Una empresa que crece es una empresa que cambia. Cambia su escala, su estructura, sus procesos, su personal. Y con cada cambio, cambian también los riesgos.
El problema es que muchas veces la gestión de SSO no crece al mismo ritmo que la operación. Y lo que funcionaba cuando había 30 personas puede no ser suficiente cuando hay 150.
Los riesgos invisibles del crecimiento
Cuando una empresa crece, aparecen riesgos que a veces no se identifican porque nadie tiene el mapa actualizado:
**Nuevos trabajadores sin inducción adecuada**: la incorporación rápida de personal puede generar que muchos colaboradores empiecen a trabajar sin haber recibido la formación básica en seguridad.
**Procesos que cambian sin actualizar la documentación**: se incorpora una máquina nueva, se modifica un proceso, se abre una nueva área. Pero los procedimientos de trabajo siguen siendo los viejos.
**Más contratistas con distintos estándares**: el crecimiento muchas veces implica contratar proveedores y contratistas. Sin una gestión de contratistas en SSO, cada uno opera con sus propios (o ningún) estándar.
**Mayor complejidad sin más estructura de SSO**: el responsable de seguridad que era suficiente para 50 personas no puede hacer lo mismo para 200 sin más recursos.
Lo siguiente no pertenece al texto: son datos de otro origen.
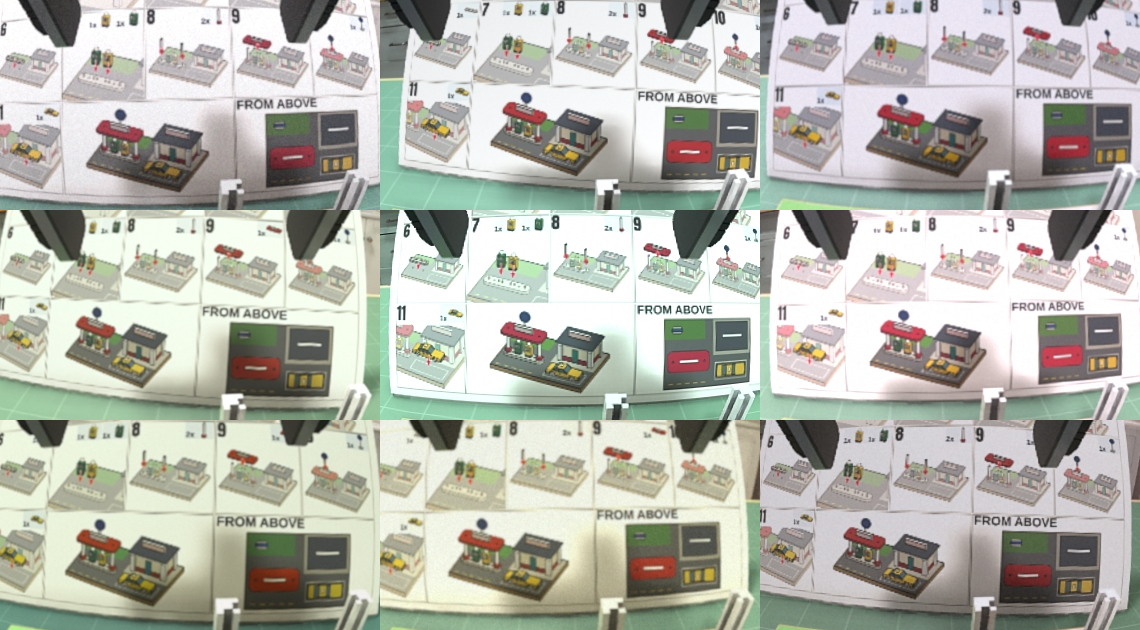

**Nuevas instalaciones sin análisis de riesgos**: se alquila un nuevo depósito, se inaugura una nueva planta. La gestión preventiva debería empezar desde antes de operar, pero muchas veces empieza después del primer incidente.
Qué hacer ante el crecimiento
Cada momento de expansión debería incluir una revisión preventiva:
El crecimiento como oportunidad preventiva
Las empresas que integran la prevención desde el momento del crecimiento construyen sistemas más robustos y escalables. Agregar la dimensión de la seguridad desde el inicio es siempre más fácil y menos costoso que corregir después.